Share your jokes with me

WARNING: Another long joke comeing.

This Game Warden pulled his car up to a lake and looked out over the shore line. He watched as a man walked down the bank and reached down, picked something up and stuffed it into a bag he was carring.
The Game Warden walked down to the man and asked,“What you putting the the bag?”
The man replied, “Ducks.”
“Where are you getting ducks?”
“I killed 'em.” the man said.
The Game Warden says, “You can’t shoot ducks on this lake.”
The man responds, “Oh, I didn’t shoot 'em.”
“If you didn’t shoot them,” askes the Warden,“how did you kill them?”
“I uglyed them to death.”
“You uglyed them to death?” askes the GW. “I don’t think I have ever heard of anyone uglying ducks to death.”
“Well, I’ll show you.” says the man. “Here comes one in now.” and with that, the man looks up at the duck and makes a really really ugly face at it. The duck stalls out in the sky, and falls dead on the shore. The man walks over and picks the duck up and puts it in the bag.
“I don’t believe I just saw what I just saw.” exclaims the Game Warden.
“No?” says the man, “I’ll show you again. Here come to more.” Again the man looks up at the ducks, makes the ugly face at them, and they both fall dead at his feet.
The Game Warden says, “Well I’ll be darned. That is the strangest thing I have ever seen. You must be the only person in the world that can ugly ducks to death.”
The man says, “Oh no, I’m not the only one. My wife can do it too.”
“Is that right?” askes the GW.
“Yeah,” replys the man, “but I have to leave her at home. When she does it, they blow up in mid-air.”

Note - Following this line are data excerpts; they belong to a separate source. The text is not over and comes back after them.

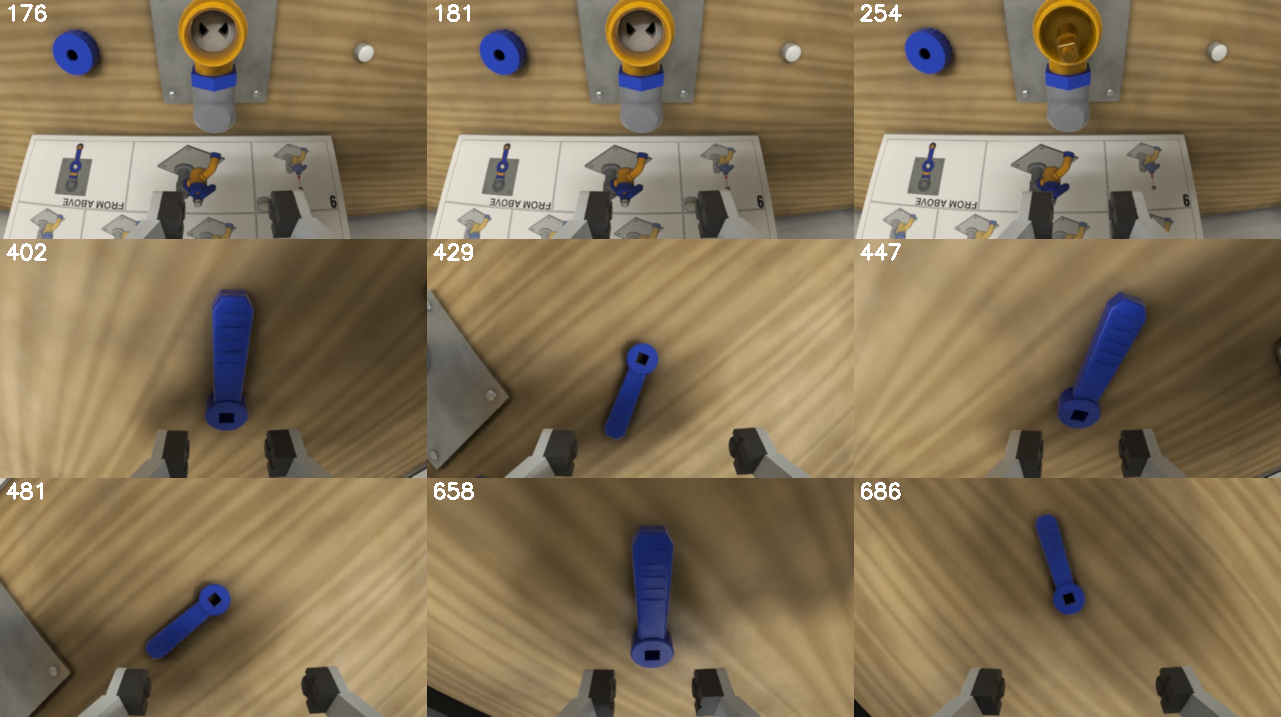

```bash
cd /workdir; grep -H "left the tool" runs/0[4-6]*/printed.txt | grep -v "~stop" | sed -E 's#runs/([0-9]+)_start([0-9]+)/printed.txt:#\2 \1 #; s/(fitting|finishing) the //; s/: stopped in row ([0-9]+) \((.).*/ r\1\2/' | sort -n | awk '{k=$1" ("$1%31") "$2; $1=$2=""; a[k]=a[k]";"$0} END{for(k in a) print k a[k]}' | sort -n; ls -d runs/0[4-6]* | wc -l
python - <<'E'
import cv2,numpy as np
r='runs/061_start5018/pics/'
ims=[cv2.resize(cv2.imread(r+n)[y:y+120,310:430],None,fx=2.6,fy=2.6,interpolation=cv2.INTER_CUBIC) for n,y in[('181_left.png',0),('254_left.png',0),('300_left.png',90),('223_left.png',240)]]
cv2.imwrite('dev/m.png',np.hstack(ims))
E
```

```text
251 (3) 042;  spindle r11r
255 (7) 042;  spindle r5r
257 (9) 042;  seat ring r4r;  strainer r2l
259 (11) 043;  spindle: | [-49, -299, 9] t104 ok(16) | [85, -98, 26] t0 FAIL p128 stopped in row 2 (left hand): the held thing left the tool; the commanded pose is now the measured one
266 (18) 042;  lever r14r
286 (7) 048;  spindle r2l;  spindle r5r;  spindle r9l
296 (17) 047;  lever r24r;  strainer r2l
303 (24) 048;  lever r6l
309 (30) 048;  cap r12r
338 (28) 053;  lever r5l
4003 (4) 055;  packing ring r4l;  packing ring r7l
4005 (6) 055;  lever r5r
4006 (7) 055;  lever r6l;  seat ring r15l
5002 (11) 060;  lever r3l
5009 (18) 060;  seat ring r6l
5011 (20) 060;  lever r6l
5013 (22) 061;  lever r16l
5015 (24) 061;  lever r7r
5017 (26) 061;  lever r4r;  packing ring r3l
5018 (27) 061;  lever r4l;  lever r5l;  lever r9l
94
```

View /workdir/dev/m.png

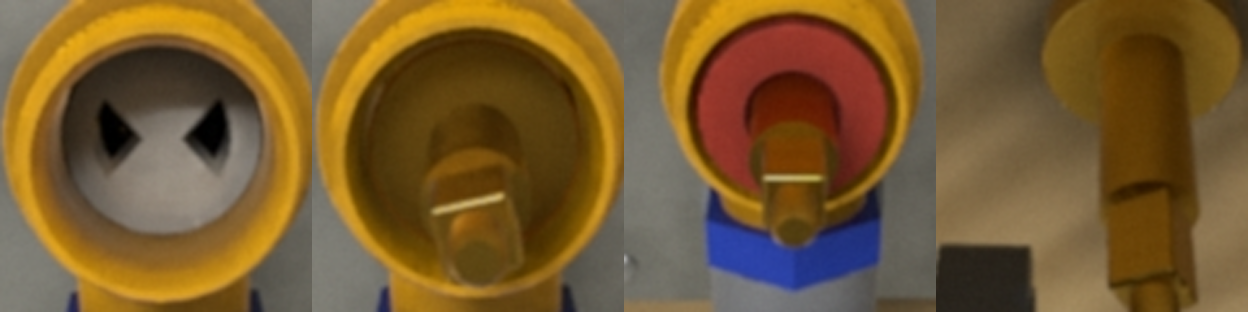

There was this third grade class, and the teacher wanted each student to get up in front of the class and tell a little story about someone in their family, and then tell the class what the moral of the story is.
The first little boy gets up and says, “My uncle is a chicken farmer, and every year he gathers up all the eggs that the hens have layed, puts them in a big basket, and takes them to the market. One year, as he was driving along, the basket fell over and all the eggs broke. The moral of the story is ‘Don’t put all your eggs in one basket.’”
Then a little girls gets up and says, “My uncle is a chicken farmer too, but he lets the eggs hatch, and then sells the chicks. One year his hens layed a whole lot of eggs, and he was really excited, but only half of the eggs hatched. The moral of my story is, ‘Don’t count your chickens before they hatch.’”
Then little Johnny gets up. “My uncle” he says, “was a fighter pilot in World War II. One day he was shot down over enemy territory and had to bail out of his plane. All he had with him was his parachute, a machine gun, a machete and a six-pack of beer. On the way down to the ground he drank the six-pack of beer. When he landed he was surrounded by 100 enemy soldiers. He pulled out his machine gun and killed 70 of them before he ran out of bullets. Then he pulled out his machete, and killed 20 more before it broke. The last 10 he had to kill with his bare hands.”
The teacher looks at Johnny for a moment, and then asks, “What could possibly be the moral to that story?”
Johnny looks back at her and says, “Don’t fuck with Uncle Jed when he’s drunk.”

HA!

Disclaimer: These are my 7 year old’s favorite jokes:

Why did the chicken cross the road?

To show the armadillo that it could be done!
Why did the turtle cross the road?

To get the the Shell station!
Favorite jokes of the 14 year old:

What do you call a virgin on a waterbed?

A cherry float!
Three ducks are brought before a night court judge. Judge looks at the first duck and sighs. “Name?”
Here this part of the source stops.